Abends starteten wir unseren Generator, weil die Solarpaneele und der Windgenerator, besonders bei Windstille, nicht ausreichen, um den täglichen Energiehaushalt mit zwei Kühlschränken, Navigation und Starlink zu decken und nada … er machte keinen Mucks. Thomas checkte die neuralgischen Punkte leider ohne Erfolg. Es war nicht das erste Mal, dass unser Generator streikte und meistens war es mit größerem Aufwand verbunden, ihn wieder zum Laufen zu überreden. O.K. man kann natürlich den Volvo anwerfen, um die Batterien zu laden, was wir dann auch taten, aber das tut ihm nicht so wirklich gut und außerdem erzeugt er ordentlich Wärme im Schiff und das bei sowieso schon über 30 Grad nachts. Also hatten wir wieder mal eine neue Baustelle und am nächsten Tag sollte noch eine dazu kommen.

 

 Wir starteten um 6.00 Uhr morgens Richtung Deltaville, da war es noch etwa eine Stunde lang auszuhalten, bevor die Sonne so richtig vom Himmel brannte. Wir warfen unterwegs den Wassermacher an, um unsere Tanks zu füllen. Das klappte gut, nach ein paar Stunden waren beide Tanks voll, aber die Druckwasserpumpe stellte den Dienst ein, so dass wir an das Wasser in den Tanks nicht rankamen. Wir ankerten in einer Bucht nahe Deltaville „Fishing Bay“ vor einem Yachthafen und die erste Aufgabe war der Tausch der Wasserpumpe, für die wir glücklicherweise einen Ersatz im Fundus hatten und das war in 15 schweißtreibenden Minuten erledigt.

 

 

Der Generator war eine härtere Nuss, irgendwie bekam er zu wenig Spannung, soviel war klar. Nach Überprüfung der Batterien, des Bedienpanels, diverser Relais, Anschlüsse und Kabel, beschloss Thomas, den Anlasser zu zerlegen.

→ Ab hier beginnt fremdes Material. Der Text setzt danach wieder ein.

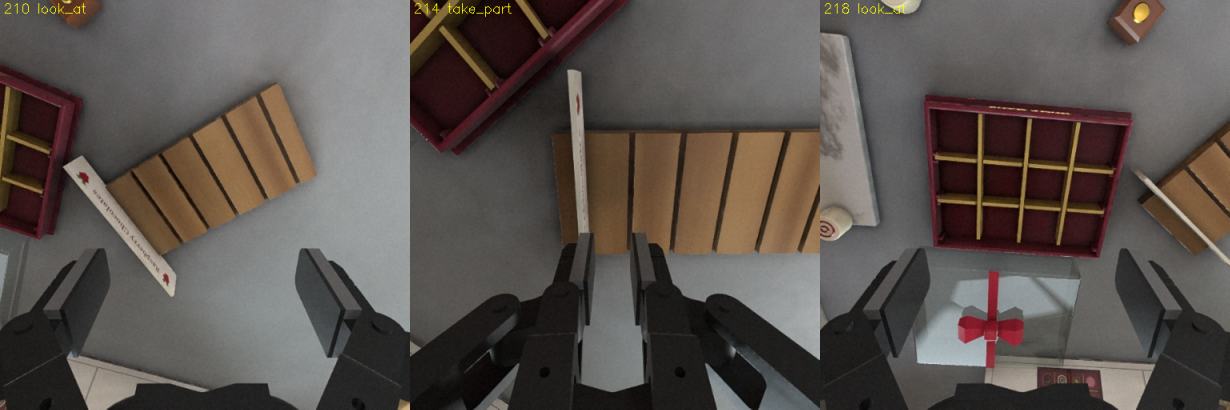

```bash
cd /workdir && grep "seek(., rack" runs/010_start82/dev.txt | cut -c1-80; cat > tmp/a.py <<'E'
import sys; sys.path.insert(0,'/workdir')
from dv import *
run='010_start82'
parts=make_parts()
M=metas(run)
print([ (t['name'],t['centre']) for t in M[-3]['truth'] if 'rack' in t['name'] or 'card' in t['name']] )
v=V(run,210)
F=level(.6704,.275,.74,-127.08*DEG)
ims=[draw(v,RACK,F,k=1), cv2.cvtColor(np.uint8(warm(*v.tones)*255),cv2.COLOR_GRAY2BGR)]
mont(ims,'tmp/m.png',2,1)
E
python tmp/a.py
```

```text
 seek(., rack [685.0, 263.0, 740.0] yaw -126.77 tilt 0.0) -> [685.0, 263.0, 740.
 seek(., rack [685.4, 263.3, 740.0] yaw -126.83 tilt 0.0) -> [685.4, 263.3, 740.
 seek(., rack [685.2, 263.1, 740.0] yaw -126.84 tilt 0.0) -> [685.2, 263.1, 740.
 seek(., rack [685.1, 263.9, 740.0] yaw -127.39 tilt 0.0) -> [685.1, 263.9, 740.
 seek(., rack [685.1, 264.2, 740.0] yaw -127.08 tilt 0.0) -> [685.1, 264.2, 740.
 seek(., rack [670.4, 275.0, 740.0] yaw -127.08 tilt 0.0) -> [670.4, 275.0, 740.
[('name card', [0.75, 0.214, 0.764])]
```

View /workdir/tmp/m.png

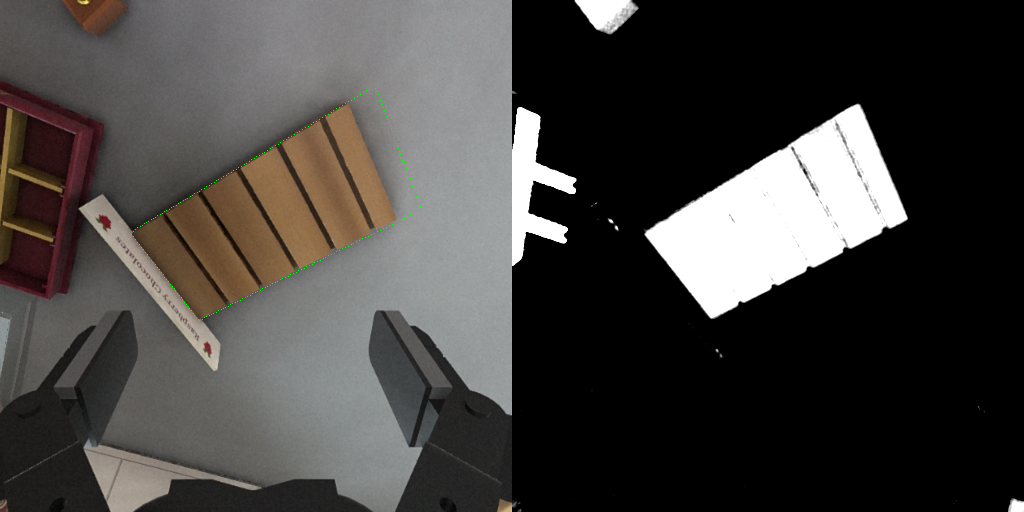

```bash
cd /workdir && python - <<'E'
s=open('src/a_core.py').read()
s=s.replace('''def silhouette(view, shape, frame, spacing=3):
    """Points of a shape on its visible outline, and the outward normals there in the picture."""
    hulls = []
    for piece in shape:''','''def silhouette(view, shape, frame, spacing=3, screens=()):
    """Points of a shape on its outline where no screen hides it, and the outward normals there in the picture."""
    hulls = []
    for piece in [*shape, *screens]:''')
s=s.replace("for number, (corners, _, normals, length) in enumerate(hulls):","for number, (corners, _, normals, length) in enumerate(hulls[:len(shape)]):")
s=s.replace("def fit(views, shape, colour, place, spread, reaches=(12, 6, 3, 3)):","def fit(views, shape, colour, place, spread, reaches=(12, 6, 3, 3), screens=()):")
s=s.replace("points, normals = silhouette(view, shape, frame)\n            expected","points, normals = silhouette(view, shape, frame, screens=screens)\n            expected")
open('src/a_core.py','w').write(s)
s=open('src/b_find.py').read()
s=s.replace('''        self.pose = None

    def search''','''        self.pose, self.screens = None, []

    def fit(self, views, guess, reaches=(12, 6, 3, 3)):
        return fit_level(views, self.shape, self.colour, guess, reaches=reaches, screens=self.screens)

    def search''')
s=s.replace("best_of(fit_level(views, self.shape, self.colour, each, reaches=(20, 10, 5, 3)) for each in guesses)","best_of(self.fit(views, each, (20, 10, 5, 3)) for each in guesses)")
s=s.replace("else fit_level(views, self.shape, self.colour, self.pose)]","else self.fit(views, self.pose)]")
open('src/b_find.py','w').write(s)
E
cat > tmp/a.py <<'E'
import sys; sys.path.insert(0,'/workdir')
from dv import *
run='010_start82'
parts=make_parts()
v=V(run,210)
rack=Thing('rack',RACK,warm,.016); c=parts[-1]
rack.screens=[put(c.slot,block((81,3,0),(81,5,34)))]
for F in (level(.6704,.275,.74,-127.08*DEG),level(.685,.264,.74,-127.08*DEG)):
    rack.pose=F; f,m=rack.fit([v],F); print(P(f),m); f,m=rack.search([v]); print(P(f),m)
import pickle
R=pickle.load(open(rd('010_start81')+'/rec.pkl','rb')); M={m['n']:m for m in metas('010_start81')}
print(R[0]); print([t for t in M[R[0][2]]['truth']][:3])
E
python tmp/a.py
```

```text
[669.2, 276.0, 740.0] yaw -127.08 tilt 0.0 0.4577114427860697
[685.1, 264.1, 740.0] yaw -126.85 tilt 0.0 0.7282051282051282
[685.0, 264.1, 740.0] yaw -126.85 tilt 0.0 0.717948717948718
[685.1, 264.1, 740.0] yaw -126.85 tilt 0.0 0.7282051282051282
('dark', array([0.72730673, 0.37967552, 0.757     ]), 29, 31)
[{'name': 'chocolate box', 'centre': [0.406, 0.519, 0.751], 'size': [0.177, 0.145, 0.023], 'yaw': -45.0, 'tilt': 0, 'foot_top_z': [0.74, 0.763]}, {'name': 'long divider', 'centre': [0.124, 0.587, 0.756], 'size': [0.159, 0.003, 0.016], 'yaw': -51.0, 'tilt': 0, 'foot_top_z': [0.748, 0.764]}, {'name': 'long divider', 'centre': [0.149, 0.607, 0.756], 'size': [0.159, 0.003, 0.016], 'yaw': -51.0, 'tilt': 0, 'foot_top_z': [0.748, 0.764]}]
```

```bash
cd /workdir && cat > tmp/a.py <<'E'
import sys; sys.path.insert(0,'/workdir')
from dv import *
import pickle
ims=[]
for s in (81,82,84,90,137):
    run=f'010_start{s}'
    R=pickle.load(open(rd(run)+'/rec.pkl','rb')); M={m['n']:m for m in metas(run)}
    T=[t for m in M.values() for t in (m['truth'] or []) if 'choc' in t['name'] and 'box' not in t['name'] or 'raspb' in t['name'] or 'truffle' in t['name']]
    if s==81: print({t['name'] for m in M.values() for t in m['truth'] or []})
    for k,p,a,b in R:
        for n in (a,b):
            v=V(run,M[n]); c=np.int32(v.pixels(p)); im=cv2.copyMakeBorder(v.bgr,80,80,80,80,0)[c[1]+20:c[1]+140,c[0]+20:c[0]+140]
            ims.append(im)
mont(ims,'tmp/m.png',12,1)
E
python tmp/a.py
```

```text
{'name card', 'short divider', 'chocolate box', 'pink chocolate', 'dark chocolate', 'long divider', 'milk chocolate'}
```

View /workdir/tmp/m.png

Dies war eine ziemliche Sauerei, denn das Ding war dreckig, ölig und verkrustet und nach gründlicher Reinigung innen und außen, stellte sich heraus, dass er wohl nicht die Fehlerquelle war. So langsam war Mc Gyver mit seinem Latein am Ende und leicht frustriert.

  

Wir brauchten also Hilfe und nahmen Kontakt zu verschiedenen Boatyards in der Nähe auf. Wenn es um Generatoren von Fischer Panda (deutscher Hersteller) geht, hatten wir schon oft die Reaktion: „Ooooh, schwierig … andere okay, aber Fischer Panda … keine Chance.“ Die letzte Reparatur war in Curacao, also noch nicht so lange her, etwa 6 Monate. Wir telefonierten mit John, der im Internet als Vertragspartner von Fischer Panda gelistet war und vereinbarten einen Termin in seiner Werkstatt in ein paar Tagen, ein Lichtblick.

  

 

Thomas packte dann doch der Ehrgeiz und er hatte noch eine Idee. Er demontierte ein paar Teile und checkte den Anschluss von Batterie zum Generator und siehe da, von dem Anschlussterminal aus Kupfer war so gut wie nichts mehr vorhanden und dies war sehr wahrscheinlich der Grund für die geringe Spannung. Wir riefen John an und er versprach, mit dem Hersteller Kontakt aufzunehmen, von den anderen 3 oder 4 Werften kam keinerlei Rückmeldung. Das Teil, das wir brauchten, wurde aber nicht mehr hergestellt. Jetzt war wieder Mc Gyver gefragt und er bastelte aus Schrauben, Unterlegscheiben und Sprengringen ein neues Anschlussteil aus Edelstahl. Alles wurde wieder zusammengebaut und der große Moment … Schalter an … LÄUFT! Das Rumgekrieche im Motorraum bei über 38 Grad unter Deck (bis zu dem Wert misst unser Thermometer und es stieg regelmäßig aus) hatte sich gelohnt … großartig … wir hatten es aus eigener Kraft hingekriegt und waren mächtig stolz! (Klick hier für ein Video).

 

 

 

Am nächsten Tag, ein Samstag, buchten wir ein „Day Ticket“ beim Hafen, vor dem wie ankerten, was beinhaltete, dass wir die Einrichtungen des Hafens nutzen durften z.B. die Müllcontainer, den Pool und das Hafenauto … das Ganze für 25 Dollar. Wir fuhren also im klimatisierten Auto zum Ship Shop und zum Einkaufen, was eine echte Plastiktütenschlacht war, man bekommt automatisch alles in Tüten, manchmal in Doppeltüten, verpackt … Ausbeute: 10 Plastiktüten! Den Abend verbrachten wir im Pool und mit Plaudereien mit Einheimischen. Wir bekamen ein paar Tipps für Häfen während unseres Deutschlandaufenthalts und gute Wünsche für die Weiterreise.

  

Am nächsten Tag verließen wir Fishing Bay, um unseren Weg durch die Chesapeake Bay fortzusetzen. Der Ankerplatz im Smith Creek wird uns wegen der gnadenlosen Hitze, dem nicht vorhandenen Wind und den dafür sehr zahlreichen Quallen in Erinnerung bleiben, ansonsten gab es dort nichts.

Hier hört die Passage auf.